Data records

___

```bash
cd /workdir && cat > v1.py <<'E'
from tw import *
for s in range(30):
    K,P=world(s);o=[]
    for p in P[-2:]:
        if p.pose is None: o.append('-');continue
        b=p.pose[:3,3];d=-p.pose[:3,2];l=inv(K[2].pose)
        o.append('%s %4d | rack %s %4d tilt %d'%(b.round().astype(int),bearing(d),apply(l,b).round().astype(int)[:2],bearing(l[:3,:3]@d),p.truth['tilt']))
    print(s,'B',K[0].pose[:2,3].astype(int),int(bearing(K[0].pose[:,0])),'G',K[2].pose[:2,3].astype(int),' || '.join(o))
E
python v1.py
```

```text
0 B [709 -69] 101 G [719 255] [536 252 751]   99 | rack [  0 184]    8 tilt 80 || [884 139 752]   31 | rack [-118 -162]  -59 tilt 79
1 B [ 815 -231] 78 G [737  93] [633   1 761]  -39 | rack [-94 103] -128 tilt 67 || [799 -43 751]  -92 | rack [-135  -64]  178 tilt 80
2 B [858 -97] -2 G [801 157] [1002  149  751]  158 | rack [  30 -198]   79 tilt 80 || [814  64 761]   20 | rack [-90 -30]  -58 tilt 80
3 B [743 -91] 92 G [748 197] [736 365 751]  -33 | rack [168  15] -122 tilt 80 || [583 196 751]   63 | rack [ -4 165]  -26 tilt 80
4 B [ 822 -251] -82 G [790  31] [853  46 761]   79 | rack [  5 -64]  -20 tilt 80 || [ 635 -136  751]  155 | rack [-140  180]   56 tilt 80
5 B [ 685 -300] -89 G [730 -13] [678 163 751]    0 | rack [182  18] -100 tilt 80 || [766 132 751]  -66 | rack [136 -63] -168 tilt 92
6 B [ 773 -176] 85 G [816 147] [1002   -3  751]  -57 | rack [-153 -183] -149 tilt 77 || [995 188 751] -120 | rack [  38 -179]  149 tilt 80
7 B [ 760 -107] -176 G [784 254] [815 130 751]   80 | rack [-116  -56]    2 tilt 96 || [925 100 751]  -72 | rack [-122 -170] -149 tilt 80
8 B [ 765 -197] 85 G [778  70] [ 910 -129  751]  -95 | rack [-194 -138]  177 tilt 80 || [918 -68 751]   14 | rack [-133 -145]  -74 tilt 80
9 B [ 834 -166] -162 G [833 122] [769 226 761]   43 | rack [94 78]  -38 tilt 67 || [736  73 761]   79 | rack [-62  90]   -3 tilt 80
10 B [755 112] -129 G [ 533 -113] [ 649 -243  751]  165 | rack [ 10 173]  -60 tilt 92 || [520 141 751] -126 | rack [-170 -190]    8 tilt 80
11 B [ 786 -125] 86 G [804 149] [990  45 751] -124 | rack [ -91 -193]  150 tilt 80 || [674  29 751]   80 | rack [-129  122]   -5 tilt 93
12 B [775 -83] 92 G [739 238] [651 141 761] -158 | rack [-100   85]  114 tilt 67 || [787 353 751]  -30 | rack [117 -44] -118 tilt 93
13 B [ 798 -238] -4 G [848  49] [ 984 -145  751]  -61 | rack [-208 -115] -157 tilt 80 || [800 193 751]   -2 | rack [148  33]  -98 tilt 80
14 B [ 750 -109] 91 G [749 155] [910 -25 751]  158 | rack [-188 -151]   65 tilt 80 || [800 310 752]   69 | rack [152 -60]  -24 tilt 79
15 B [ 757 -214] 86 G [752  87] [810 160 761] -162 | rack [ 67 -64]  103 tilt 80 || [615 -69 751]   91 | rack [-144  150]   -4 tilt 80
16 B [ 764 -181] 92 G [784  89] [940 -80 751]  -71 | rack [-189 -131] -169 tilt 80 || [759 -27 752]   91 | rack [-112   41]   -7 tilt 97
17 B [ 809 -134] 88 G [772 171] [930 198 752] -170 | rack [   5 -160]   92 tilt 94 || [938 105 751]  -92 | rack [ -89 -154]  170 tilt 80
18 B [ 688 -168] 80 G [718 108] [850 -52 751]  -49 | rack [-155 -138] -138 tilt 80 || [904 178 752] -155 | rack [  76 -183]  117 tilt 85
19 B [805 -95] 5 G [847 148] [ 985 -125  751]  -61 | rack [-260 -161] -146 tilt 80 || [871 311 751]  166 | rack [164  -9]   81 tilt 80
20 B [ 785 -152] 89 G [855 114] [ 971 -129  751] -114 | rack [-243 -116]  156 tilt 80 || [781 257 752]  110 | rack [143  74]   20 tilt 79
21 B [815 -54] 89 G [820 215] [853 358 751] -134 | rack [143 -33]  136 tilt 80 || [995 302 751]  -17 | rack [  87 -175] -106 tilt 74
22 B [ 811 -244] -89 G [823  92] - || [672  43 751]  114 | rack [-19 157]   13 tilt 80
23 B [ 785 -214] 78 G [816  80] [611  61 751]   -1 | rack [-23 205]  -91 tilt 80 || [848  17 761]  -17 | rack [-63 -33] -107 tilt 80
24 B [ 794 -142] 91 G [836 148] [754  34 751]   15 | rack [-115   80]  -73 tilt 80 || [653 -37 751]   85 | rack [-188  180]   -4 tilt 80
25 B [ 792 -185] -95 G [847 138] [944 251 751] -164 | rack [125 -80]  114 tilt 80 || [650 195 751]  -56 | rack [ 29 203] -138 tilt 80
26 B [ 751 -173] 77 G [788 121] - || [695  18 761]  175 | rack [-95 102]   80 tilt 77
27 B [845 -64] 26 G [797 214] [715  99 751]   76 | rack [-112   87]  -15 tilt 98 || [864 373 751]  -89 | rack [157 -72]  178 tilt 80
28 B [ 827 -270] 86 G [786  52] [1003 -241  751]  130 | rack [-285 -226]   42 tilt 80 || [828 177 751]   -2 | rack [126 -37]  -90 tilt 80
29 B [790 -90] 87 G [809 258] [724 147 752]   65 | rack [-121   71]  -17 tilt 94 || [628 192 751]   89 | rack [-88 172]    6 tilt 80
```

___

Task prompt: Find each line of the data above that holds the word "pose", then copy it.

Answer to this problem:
        if p.pose is None: o.append('-');continue
        b=p.pose[:3,3];d=-p.pose[:3,2];l=inv(K[2].pose)
    print(s,'B',K[0].pose[:2,3].astype(int),int(bearing(K[0].pose[:,0])),'G',K[2].pose[:2,3].astype(int),' || '.join(o))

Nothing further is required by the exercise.